Tuesday, December 23, 2014

A Kinematic Chain is You

Ignore the caboodle. 
First, if you don't like the deep end of technique discussion - stop here. This one is going deep. I am shooting to keep it readable, but this is stuff that I've talked about with a number of folks over a few different places and I wanted to get this out there.

A kinematic chain is something that gets talked about quite a bit in sports like tennis and ball-golf, where quite frankly there's big money and coaches who put their lives into improving the form of the best players in the world.

A kinematic chain is simply put - rigid bodies connected by joints. We could get very technical here, but I want this to be readable - so I'm going to try to keep this friendly enough that I could understand it (which is to say that a dim witted caveman could understand it).

The degrees of freedom (mobility) of the chain impose constraints on the system. The easy way to think of that, is that our joints (knees, hips, shoulders, elbows) all have a certain amount of flexibility and that effects how we throw a disc. We can bend to a point, then we have to stop because it doesn't bend anymore!

The first thing that is important to cover is how our body (our kinematic chain) is connected to the ground. Pushing off the ground is the first element of any motion. If you were standing on a slick ice rink, it would be nearly impossible to drive a disc in any powerful way. We're typically connected via a better surface than ice, so we have to take advantage of that by being smart.

The way the feet connect to the ground is critical for two reasons: first, because it's going to drive the force of your shot and second, it's going to transfer the force through your knee, starting the chain reaction of force. If you are setting your feet on the ground in a bad way - you might be able to get good force, but you can't transfer any of it into your knee! You may be able to put all the force into the knee, but not be able to generate enough force to be useful. You can see, it's gotta happen right!

Pretty similar? The kinematic chain in action.

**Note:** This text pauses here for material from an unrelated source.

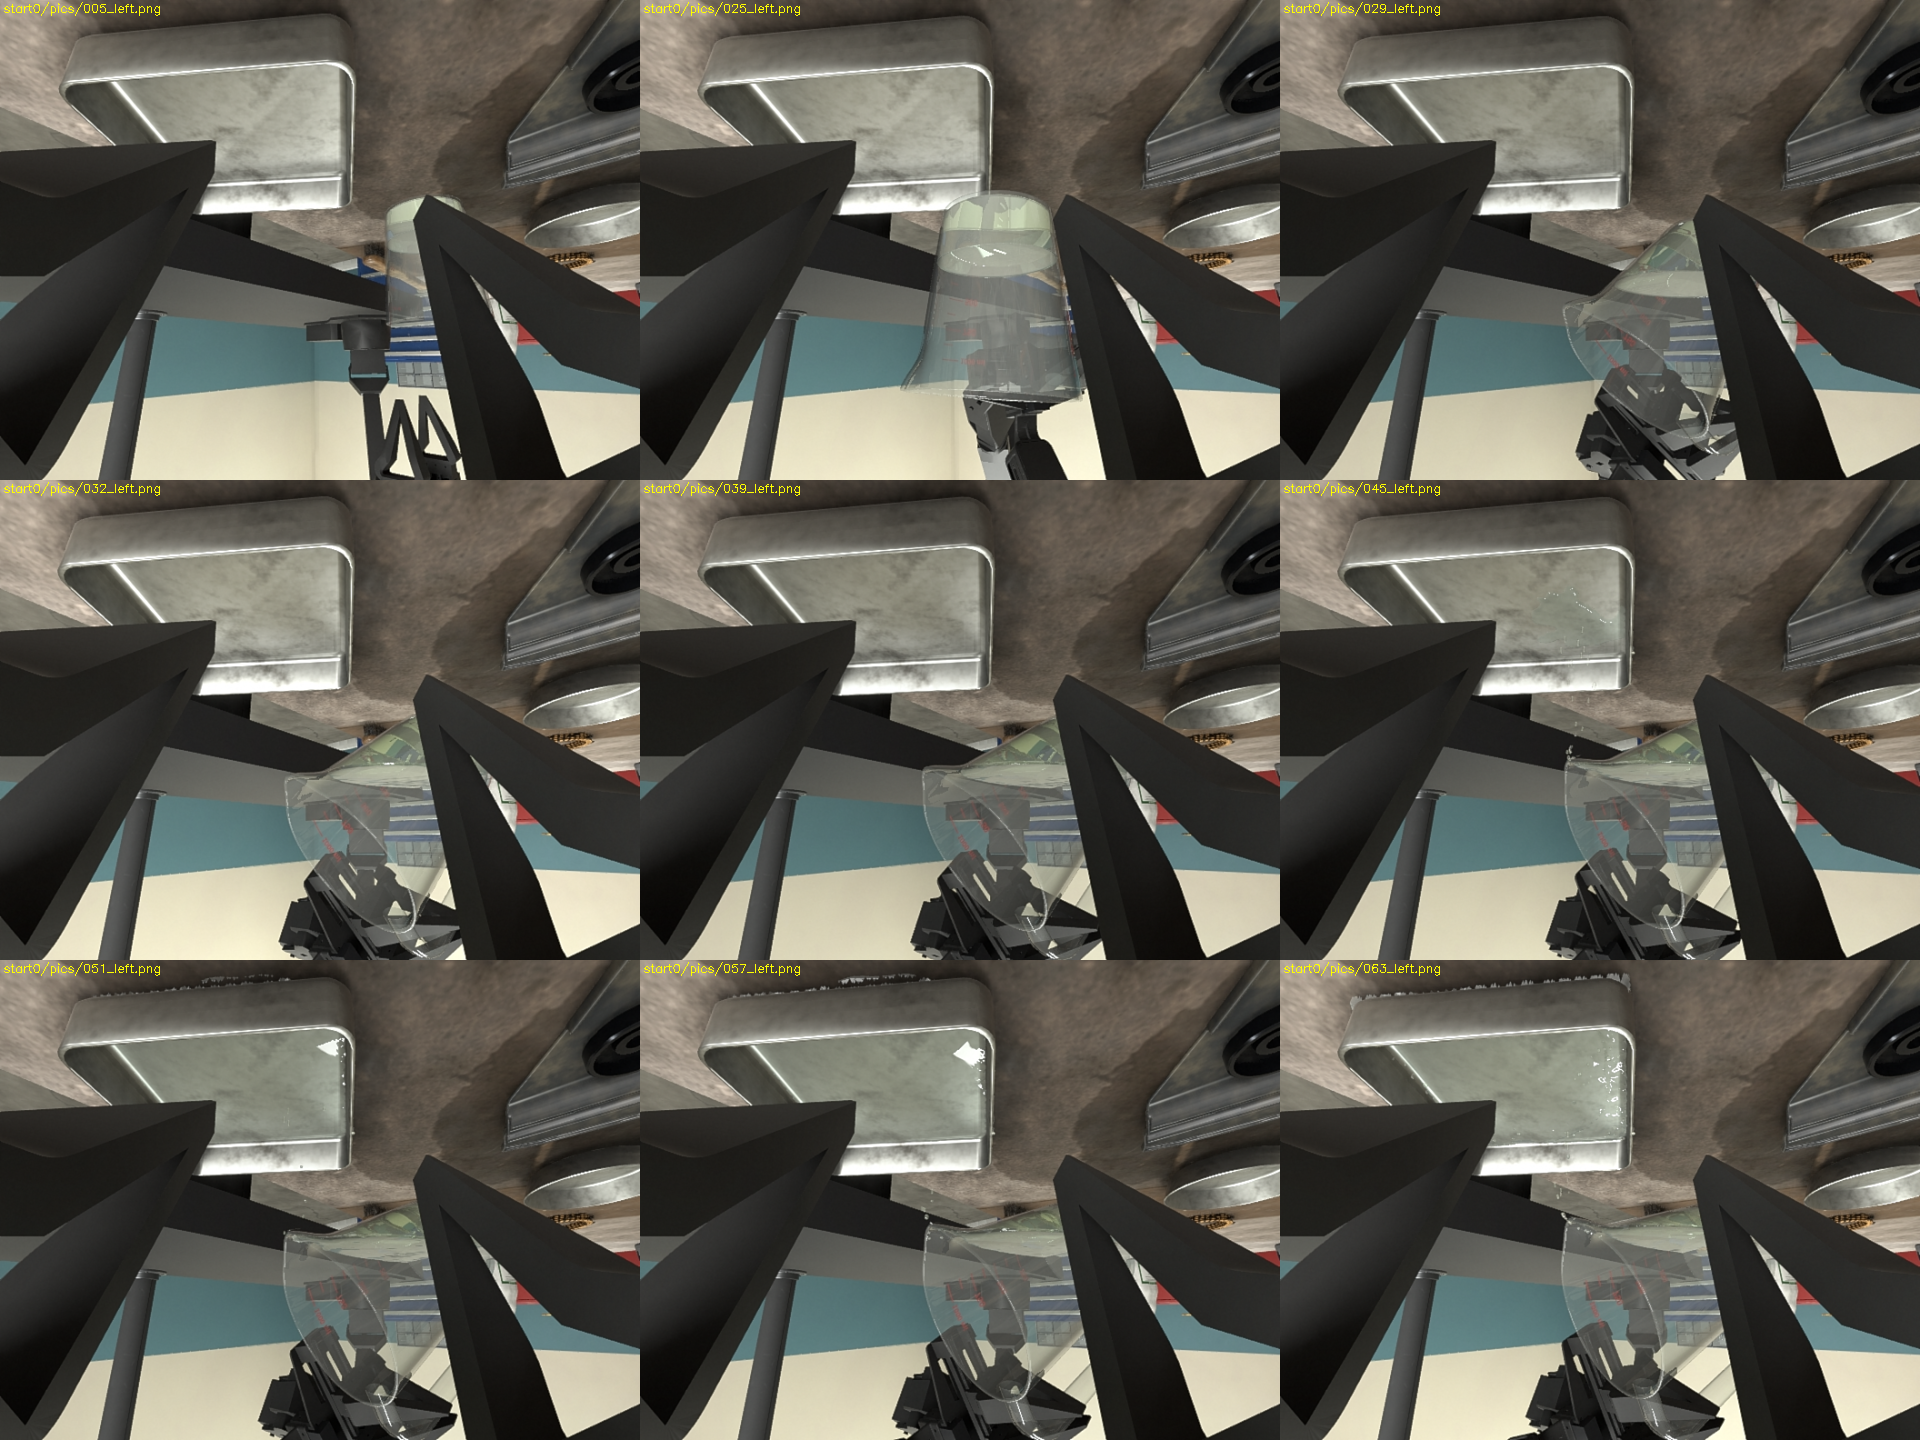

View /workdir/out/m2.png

Tennis is almost all torsion and less lateral movement because they have much less time to react, but it's a very similar kinematic chain. Disc golf's backhand is much more a combination lateral shifting that terminates in rotation. Because we have the time and space to setup our chain, we can get some huge force going.

The back foot can transfer weight two common ways:

1. You can get up on the ball of your foot with the heel off the ground. I prefer this and it's like a boxer driving a punch. (Paul McBeth does this quite often)
2. You can plant the foot flatter, and rock through the instep like a pitcher coming off a mound. (Feldberg is doing that above)

In both cases, you want to see your back foot leaving the ground heel first, not toes first. If your toes are leaving the ground before your heel, then you're not going to get the best weight shift and torsion that you can.

A very common issue is having your back foot's toes pointed too far backwards which stops any real transfer of power from the foot into the knee. We call this getting horse stanced (like you're sitting on a horse with your feet spread wide) and while it's very balanced, it's terrible for initiating the uncoiling of the torsion you create.

Torsion is the product of twisting our upper body against our lower body in the back-swing. Creating and unloading torsion is a huge part of the power generation of both a forehand and a backhand.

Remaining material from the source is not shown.